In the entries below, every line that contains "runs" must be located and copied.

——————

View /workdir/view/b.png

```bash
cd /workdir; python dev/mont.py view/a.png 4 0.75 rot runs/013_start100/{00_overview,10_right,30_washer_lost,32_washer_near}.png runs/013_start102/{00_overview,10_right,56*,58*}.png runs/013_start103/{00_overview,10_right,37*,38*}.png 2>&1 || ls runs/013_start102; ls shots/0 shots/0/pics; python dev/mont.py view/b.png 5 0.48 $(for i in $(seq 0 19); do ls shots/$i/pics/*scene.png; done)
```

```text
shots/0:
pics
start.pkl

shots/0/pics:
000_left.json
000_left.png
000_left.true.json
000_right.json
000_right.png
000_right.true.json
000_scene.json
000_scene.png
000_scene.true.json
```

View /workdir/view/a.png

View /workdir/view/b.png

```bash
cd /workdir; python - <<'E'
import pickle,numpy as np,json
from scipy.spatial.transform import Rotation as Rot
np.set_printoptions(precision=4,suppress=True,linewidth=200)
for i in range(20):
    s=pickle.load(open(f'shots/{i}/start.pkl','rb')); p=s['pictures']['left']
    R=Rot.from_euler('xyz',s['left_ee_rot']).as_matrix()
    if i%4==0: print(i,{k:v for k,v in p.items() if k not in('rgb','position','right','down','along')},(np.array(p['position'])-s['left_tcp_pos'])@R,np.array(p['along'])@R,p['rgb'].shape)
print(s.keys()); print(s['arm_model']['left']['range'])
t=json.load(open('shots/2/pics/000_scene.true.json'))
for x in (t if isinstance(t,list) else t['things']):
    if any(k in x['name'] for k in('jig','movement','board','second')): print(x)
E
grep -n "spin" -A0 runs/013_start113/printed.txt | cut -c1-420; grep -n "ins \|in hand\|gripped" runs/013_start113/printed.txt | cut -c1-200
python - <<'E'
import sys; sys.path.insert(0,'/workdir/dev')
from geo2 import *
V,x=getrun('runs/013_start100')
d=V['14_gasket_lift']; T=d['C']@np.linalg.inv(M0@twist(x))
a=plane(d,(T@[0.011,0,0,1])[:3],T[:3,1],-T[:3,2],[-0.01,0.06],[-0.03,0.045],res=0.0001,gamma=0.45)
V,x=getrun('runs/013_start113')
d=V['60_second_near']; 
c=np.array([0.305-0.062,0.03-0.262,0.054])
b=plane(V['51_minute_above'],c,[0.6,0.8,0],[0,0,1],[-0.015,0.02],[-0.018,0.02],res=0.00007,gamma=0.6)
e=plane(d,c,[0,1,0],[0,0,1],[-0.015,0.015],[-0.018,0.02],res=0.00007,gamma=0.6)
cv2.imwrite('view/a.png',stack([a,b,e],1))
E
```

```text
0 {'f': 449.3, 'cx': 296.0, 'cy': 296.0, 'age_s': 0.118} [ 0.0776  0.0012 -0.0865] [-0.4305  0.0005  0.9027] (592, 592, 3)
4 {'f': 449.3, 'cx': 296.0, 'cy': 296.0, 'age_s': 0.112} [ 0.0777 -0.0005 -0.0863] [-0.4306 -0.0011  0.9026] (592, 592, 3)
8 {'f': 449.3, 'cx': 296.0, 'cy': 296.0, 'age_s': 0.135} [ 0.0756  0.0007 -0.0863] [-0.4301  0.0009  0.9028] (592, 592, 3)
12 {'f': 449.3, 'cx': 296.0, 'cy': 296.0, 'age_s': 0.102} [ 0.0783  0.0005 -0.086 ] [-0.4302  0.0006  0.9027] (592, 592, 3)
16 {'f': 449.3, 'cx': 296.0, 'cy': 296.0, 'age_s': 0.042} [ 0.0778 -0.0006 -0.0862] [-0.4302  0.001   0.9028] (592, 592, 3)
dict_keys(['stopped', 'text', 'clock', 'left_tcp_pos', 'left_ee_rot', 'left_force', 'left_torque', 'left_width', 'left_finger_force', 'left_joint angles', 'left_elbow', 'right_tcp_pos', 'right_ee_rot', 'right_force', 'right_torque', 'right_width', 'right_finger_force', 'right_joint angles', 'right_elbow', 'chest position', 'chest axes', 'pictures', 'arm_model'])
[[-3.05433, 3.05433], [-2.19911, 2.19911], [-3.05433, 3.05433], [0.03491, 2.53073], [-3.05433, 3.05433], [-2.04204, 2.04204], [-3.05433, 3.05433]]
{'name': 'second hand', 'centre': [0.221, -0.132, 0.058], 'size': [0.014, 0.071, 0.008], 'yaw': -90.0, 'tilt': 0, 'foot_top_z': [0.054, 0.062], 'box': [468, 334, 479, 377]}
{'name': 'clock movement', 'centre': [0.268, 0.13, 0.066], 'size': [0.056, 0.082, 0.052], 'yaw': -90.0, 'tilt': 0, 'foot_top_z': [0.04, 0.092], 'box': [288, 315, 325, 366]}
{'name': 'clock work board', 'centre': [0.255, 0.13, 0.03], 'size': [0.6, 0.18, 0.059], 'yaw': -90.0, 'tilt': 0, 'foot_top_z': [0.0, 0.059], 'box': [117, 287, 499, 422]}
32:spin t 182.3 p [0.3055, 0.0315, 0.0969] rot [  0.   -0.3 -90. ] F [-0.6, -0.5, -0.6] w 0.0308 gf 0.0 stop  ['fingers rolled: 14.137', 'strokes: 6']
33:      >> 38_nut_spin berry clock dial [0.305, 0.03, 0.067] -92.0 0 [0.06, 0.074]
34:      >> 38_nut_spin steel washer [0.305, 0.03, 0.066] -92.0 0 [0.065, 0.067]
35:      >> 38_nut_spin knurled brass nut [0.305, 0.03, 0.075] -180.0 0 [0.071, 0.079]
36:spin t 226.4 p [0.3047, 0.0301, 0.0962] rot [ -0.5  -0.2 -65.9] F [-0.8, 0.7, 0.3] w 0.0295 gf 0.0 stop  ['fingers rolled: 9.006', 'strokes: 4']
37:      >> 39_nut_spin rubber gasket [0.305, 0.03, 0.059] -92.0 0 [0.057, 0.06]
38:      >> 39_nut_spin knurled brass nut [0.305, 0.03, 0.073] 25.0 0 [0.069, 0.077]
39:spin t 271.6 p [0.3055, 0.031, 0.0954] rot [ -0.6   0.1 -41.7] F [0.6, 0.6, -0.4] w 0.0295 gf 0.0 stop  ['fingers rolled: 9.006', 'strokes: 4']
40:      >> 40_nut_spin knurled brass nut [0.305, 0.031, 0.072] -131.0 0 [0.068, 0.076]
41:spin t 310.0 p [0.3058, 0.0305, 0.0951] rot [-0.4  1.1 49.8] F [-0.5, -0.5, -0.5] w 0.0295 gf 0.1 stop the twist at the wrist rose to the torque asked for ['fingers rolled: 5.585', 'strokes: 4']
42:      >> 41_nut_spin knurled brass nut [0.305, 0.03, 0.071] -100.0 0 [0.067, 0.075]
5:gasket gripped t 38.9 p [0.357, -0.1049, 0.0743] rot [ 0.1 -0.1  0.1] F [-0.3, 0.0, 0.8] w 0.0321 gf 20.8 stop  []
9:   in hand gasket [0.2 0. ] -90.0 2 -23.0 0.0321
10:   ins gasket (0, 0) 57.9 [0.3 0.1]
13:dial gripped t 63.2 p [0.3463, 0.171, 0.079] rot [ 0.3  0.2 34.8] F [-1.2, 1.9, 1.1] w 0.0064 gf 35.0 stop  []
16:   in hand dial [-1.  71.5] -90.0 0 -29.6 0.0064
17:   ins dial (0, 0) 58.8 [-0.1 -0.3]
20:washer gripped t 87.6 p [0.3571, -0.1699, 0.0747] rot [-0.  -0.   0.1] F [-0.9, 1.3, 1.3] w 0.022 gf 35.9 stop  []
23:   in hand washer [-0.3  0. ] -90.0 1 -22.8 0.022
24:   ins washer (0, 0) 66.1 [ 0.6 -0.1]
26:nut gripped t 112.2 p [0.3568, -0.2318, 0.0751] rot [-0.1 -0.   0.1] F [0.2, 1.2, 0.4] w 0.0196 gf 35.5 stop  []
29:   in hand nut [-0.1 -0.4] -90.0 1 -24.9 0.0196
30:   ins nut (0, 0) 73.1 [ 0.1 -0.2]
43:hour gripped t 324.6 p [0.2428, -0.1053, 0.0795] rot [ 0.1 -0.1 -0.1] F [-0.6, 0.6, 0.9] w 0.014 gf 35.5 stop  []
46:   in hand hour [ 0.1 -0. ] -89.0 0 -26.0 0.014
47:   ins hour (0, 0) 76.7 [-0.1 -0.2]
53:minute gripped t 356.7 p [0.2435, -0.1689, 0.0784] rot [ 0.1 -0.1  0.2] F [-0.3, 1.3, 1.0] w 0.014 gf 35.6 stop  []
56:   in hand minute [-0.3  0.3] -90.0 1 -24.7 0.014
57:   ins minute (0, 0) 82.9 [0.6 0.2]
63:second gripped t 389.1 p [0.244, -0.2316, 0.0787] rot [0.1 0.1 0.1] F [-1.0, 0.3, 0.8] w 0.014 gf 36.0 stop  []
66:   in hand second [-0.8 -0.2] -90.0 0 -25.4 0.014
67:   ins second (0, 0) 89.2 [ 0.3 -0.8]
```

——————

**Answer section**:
cd /workdir; python dev/mont.py view/a.png 4 0.75 rot runs/013_start100/{00_overview,10_right,30_washer_lost,32_washer_near}.png runs/013_start102/{00_overview,10_right,56*,58*}.png runs/013_start103/{00_overview,10_right,37*,38*}.png 2>&1 || ls runs/013_start102; ls shots/0 shots/0/pics; python dev/mont.py view/b.png 5 0.48 $(for i in $(seq 0 19); do ls shots/$i/pics/*scene.png; done)
grep -n "spin" -A0 runs/013_start113/printed.txt | cut -c1-420; grep -n "ins \|in hand\|gripped" runs/013_start113/printed.txt | cut -c1-200
V,x=getrun('runs/013_start100')
V,x=getrun('runs/013_start113')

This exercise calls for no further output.